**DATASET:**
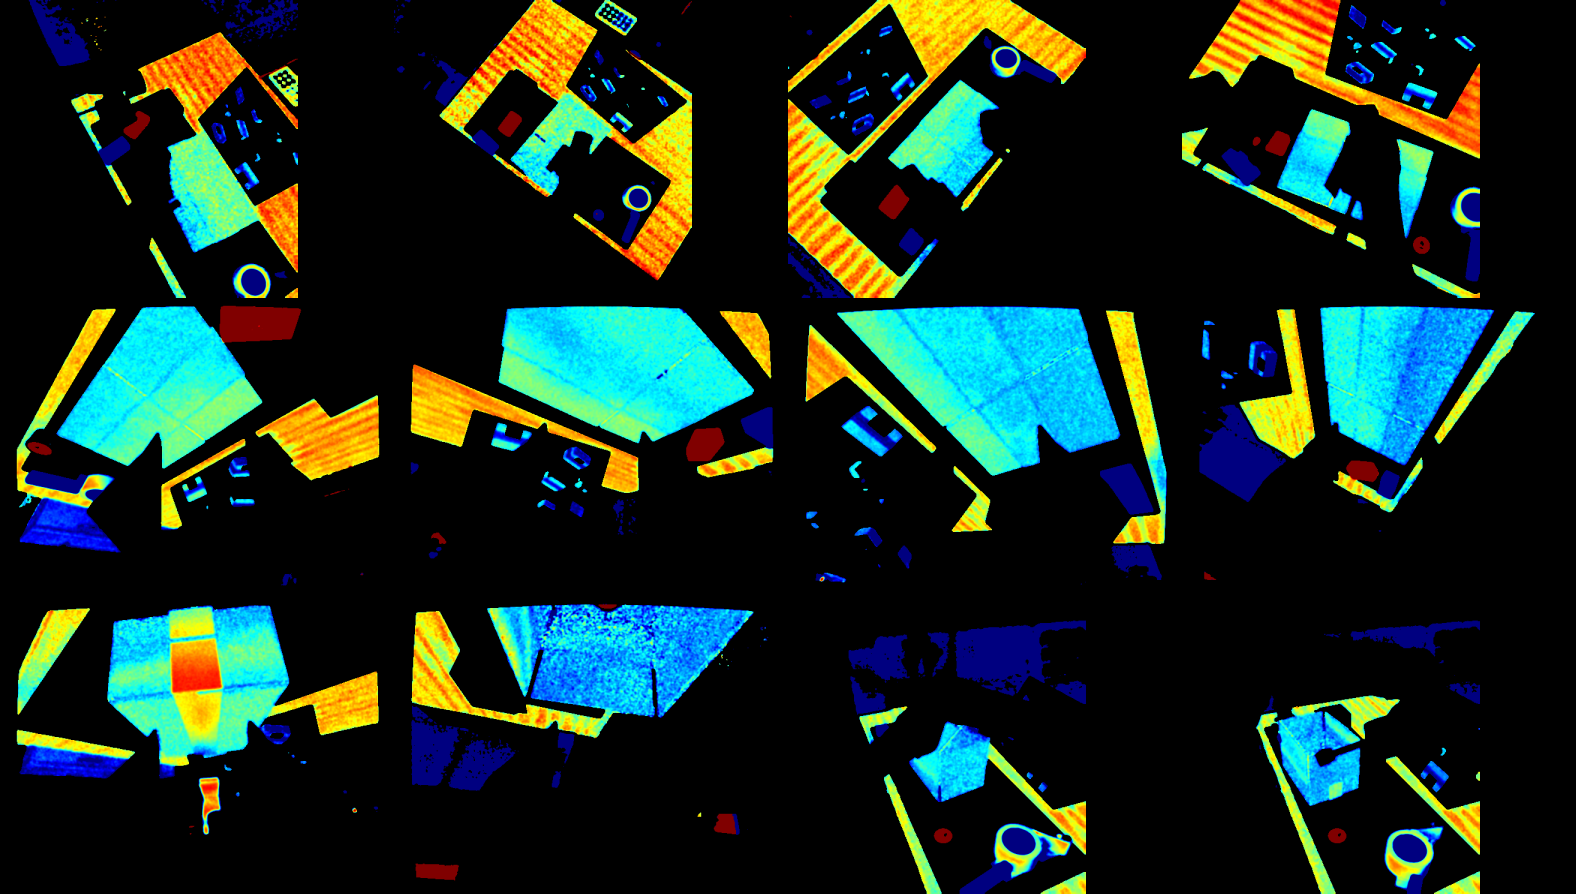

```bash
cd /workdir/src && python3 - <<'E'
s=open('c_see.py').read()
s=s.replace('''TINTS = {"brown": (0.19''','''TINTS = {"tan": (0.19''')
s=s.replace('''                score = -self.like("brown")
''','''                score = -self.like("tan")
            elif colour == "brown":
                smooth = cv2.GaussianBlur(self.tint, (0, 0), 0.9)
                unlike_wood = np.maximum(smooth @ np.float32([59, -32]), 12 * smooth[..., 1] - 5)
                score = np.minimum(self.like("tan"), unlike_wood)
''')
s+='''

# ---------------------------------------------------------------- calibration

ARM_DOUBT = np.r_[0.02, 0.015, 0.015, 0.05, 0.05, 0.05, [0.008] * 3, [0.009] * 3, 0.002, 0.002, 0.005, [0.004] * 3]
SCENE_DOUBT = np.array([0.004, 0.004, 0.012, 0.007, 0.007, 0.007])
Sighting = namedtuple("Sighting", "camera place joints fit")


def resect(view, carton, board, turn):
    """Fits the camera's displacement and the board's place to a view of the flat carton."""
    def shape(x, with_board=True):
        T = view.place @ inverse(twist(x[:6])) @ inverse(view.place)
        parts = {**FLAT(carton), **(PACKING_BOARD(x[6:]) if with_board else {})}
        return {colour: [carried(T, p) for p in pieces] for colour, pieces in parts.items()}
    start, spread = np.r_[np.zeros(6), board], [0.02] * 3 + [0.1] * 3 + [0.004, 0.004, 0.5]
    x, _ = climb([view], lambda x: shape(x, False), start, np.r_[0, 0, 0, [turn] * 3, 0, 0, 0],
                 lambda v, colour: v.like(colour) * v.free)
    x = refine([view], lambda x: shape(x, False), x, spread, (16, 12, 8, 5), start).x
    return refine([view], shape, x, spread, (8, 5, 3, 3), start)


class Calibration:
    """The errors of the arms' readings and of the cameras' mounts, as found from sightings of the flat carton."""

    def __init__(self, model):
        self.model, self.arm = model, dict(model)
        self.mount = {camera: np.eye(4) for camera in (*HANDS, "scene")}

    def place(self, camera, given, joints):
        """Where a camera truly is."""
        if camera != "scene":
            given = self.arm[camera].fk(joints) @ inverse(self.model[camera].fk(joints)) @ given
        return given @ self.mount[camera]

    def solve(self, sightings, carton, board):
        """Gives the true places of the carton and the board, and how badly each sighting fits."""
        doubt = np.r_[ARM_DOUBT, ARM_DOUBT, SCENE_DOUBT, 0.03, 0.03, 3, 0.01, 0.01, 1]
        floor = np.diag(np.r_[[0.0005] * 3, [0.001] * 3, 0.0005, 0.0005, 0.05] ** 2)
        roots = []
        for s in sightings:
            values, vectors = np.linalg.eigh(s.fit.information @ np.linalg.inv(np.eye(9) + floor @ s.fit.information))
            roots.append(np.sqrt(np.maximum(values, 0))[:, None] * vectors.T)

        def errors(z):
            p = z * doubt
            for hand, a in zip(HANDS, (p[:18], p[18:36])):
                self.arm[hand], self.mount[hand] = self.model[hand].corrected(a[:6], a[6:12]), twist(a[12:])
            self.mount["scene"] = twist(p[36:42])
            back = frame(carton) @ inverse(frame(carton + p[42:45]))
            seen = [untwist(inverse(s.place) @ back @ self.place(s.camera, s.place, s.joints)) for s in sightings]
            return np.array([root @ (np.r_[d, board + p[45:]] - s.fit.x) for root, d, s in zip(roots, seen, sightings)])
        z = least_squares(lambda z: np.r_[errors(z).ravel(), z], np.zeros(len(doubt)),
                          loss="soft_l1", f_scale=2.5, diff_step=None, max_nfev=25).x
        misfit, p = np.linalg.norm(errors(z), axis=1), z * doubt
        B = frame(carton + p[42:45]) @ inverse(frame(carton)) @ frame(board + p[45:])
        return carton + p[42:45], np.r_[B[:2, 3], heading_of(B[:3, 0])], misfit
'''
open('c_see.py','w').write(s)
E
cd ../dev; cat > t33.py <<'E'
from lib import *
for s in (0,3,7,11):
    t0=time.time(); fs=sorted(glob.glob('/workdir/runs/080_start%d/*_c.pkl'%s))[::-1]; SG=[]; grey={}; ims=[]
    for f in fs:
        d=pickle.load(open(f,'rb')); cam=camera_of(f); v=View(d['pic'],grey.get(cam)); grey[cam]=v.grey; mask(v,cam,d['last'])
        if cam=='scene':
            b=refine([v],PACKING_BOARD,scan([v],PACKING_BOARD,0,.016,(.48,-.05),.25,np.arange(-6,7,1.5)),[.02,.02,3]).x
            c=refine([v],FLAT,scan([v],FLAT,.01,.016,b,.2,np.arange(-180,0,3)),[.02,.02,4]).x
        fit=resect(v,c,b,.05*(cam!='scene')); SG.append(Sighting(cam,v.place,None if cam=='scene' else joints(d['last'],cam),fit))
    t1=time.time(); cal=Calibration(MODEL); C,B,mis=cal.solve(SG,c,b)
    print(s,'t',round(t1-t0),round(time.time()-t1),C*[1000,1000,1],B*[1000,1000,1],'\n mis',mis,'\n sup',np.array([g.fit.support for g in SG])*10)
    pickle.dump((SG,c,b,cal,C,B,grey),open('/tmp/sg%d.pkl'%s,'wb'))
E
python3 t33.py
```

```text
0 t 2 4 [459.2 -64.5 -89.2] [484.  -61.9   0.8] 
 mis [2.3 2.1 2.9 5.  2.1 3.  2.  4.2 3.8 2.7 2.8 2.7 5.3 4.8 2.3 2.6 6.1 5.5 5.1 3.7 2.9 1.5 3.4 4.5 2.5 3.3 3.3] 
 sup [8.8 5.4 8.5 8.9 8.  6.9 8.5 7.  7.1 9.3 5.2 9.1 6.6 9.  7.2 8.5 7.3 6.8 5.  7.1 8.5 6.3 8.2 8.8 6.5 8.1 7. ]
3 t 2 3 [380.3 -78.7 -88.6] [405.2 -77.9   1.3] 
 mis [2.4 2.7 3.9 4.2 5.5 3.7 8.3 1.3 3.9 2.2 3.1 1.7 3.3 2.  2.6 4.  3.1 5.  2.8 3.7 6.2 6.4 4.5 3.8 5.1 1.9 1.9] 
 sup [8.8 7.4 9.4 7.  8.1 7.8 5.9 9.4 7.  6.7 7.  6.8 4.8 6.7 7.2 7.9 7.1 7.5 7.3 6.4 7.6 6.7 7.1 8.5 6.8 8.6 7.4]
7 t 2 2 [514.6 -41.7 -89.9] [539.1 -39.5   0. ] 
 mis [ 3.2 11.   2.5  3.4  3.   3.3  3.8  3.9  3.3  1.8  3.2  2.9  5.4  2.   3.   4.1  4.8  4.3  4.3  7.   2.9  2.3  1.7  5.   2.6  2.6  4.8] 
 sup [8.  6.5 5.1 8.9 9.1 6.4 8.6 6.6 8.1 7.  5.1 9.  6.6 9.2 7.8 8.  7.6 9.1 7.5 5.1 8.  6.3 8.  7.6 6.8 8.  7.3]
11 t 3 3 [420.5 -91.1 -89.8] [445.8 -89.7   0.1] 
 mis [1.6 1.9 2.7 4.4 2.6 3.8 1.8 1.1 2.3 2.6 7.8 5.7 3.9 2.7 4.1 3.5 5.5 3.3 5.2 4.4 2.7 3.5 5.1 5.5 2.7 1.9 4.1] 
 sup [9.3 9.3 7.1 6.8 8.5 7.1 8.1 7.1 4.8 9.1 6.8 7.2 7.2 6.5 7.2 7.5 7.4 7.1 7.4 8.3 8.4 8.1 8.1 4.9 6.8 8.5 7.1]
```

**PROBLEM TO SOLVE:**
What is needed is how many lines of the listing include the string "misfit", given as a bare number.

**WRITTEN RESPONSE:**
2